With Cinnamon’s vitality confirmed, I thought we were out of the figurative woods. But when the trouble twin rose to her feet once again, her ire was aimed directly at me. “So that’s your solution? At the first hint of adversity, you’re ready to throw away our hard-earned independence and go to him for assistance?”
I wrinkled my brow in confusion. Yes, I’d been thinking about asking Hunter for help in finding Lia, but I hadn’t actually voiced my thoughts. Leave it to Ginger to assume that an uncontrollable kiss had instead been a calculated ploy to bring a reluctant ally over to our team.
“Calm down,” I told my angry pack mate. Then, glancing in the uber-alpha’s direction to see how he’d take my reply, I added: “We’re not throwing away any of our independence, but Hunter is the obvious solution to finding Lia. He’s already been on the trail of the SSS for a while now and he’s strong....”
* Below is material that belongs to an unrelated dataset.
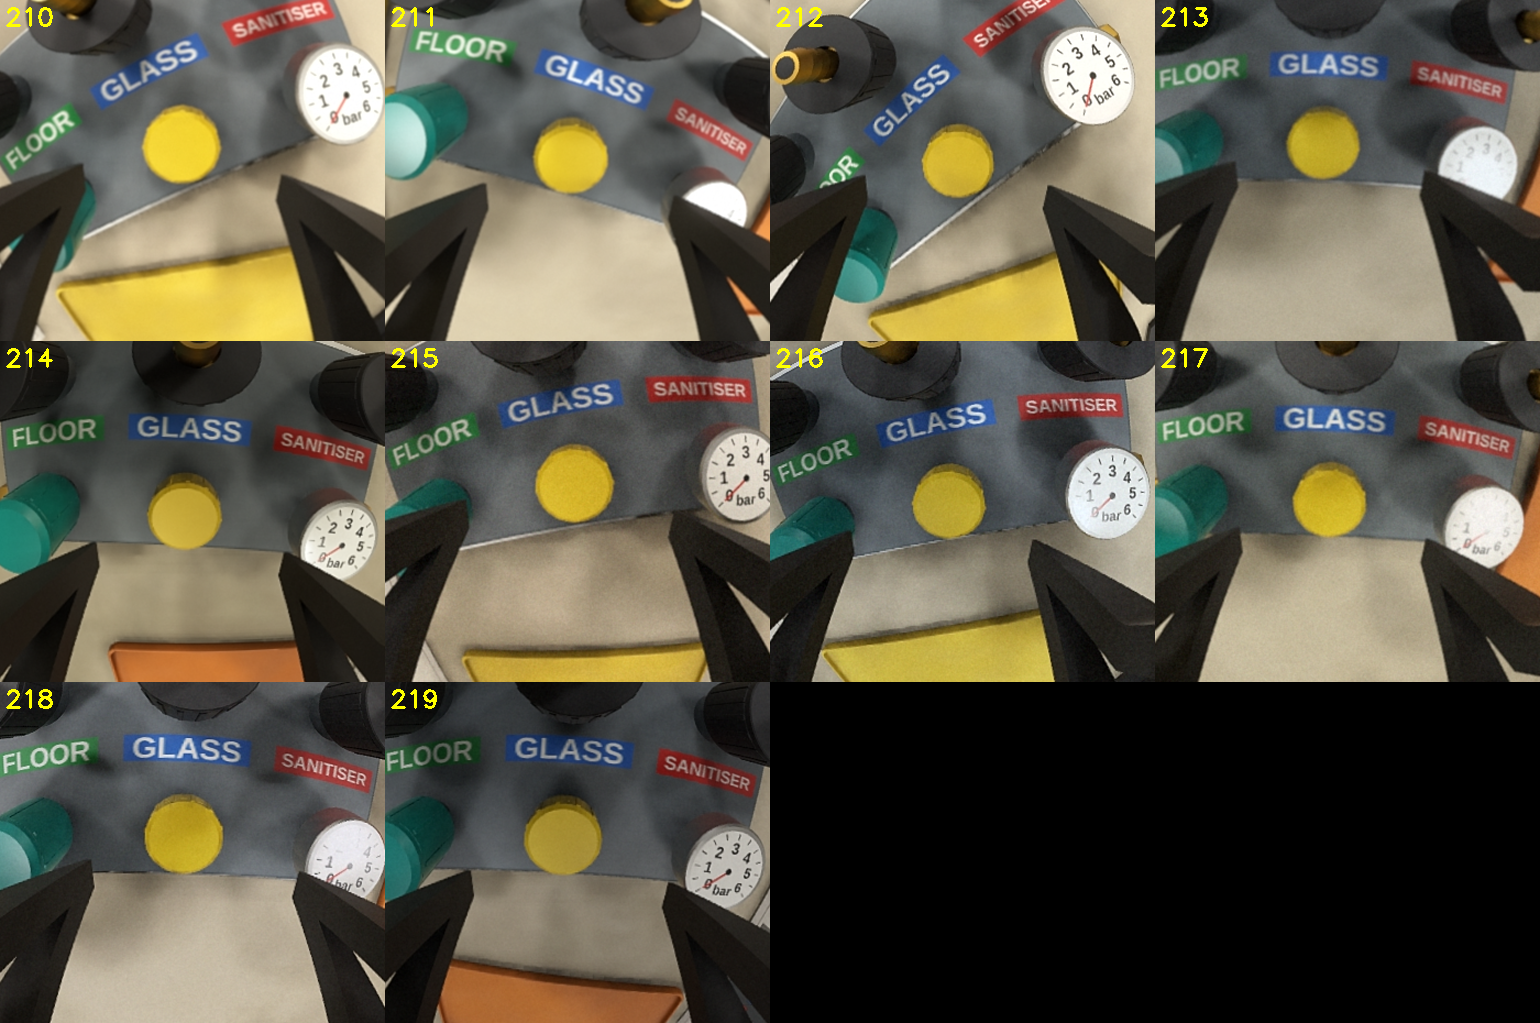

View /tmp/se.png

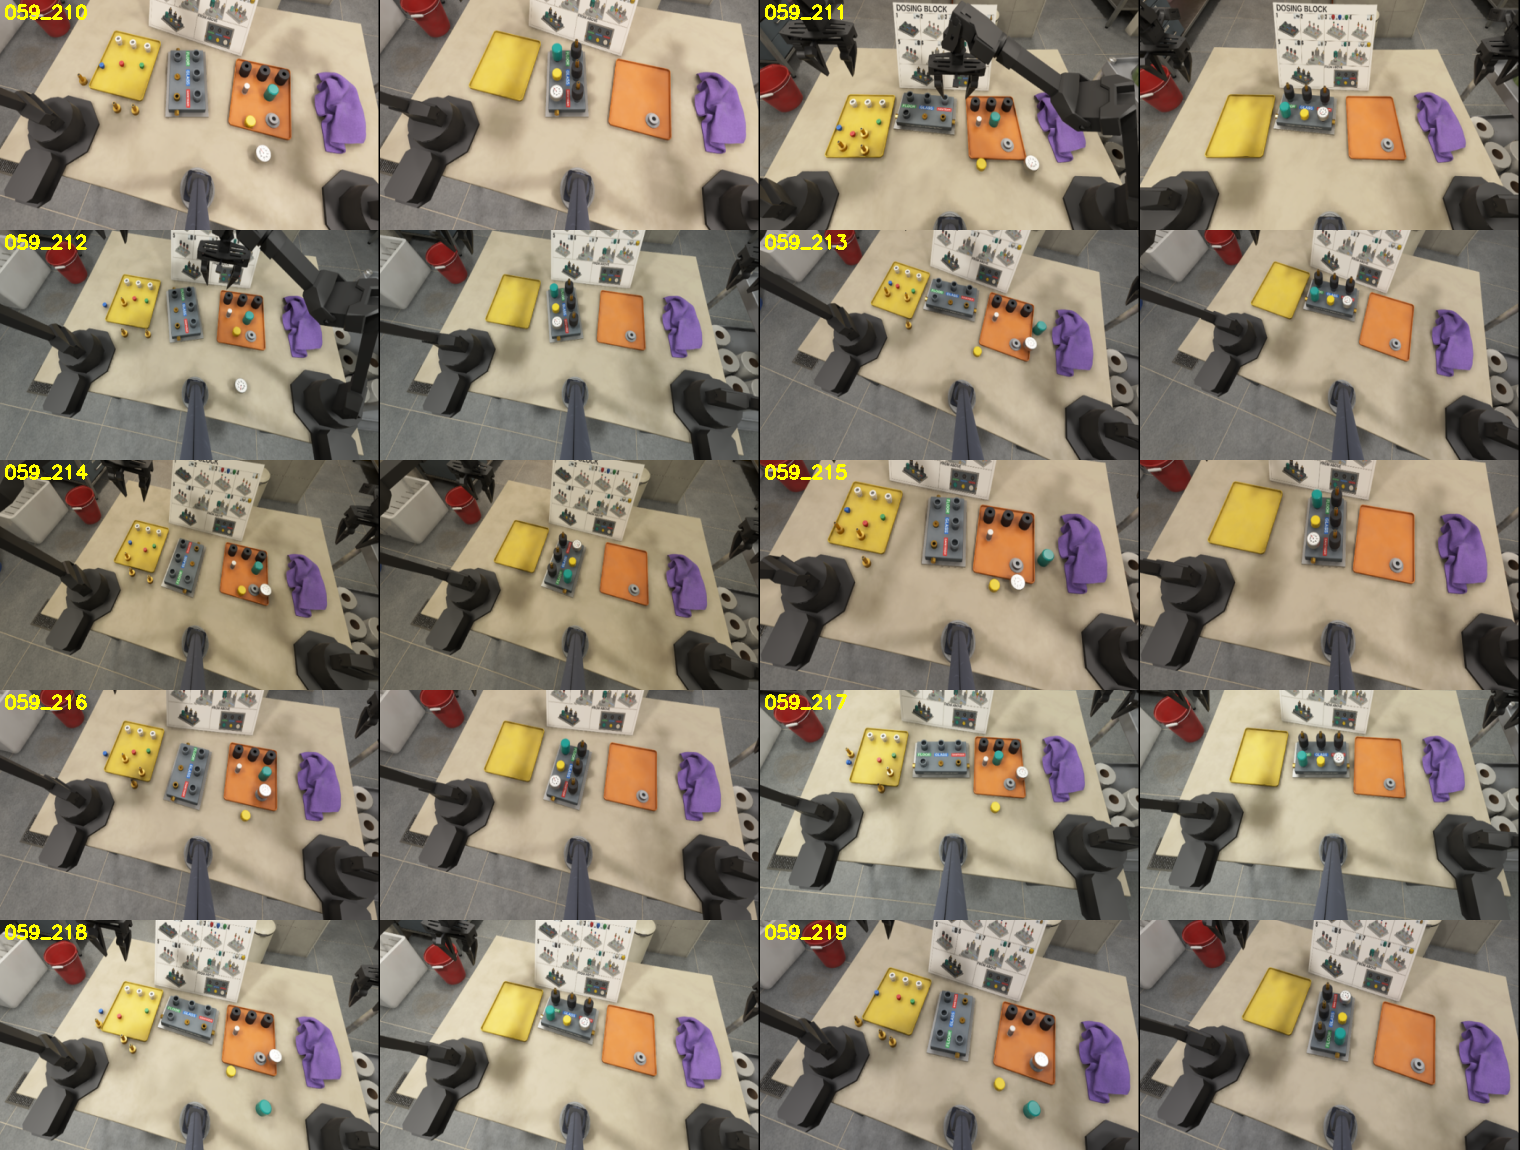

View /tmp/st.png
To my relief, Hunter nodded as if agreeing to lend his support to our upcoming adventure. Ginger was less complacent, though.
“He’s strong,” the trouble twin spat back. “Is that all that matters to you? I’m strong. You’re strong...or would be if you didn’t keep your wolf on such a tight leash. You and I have been doing fine leading our group together and we’ll do even better now that you’ve finally figured out the pack bond. We don’t need a bloodling to step between us.”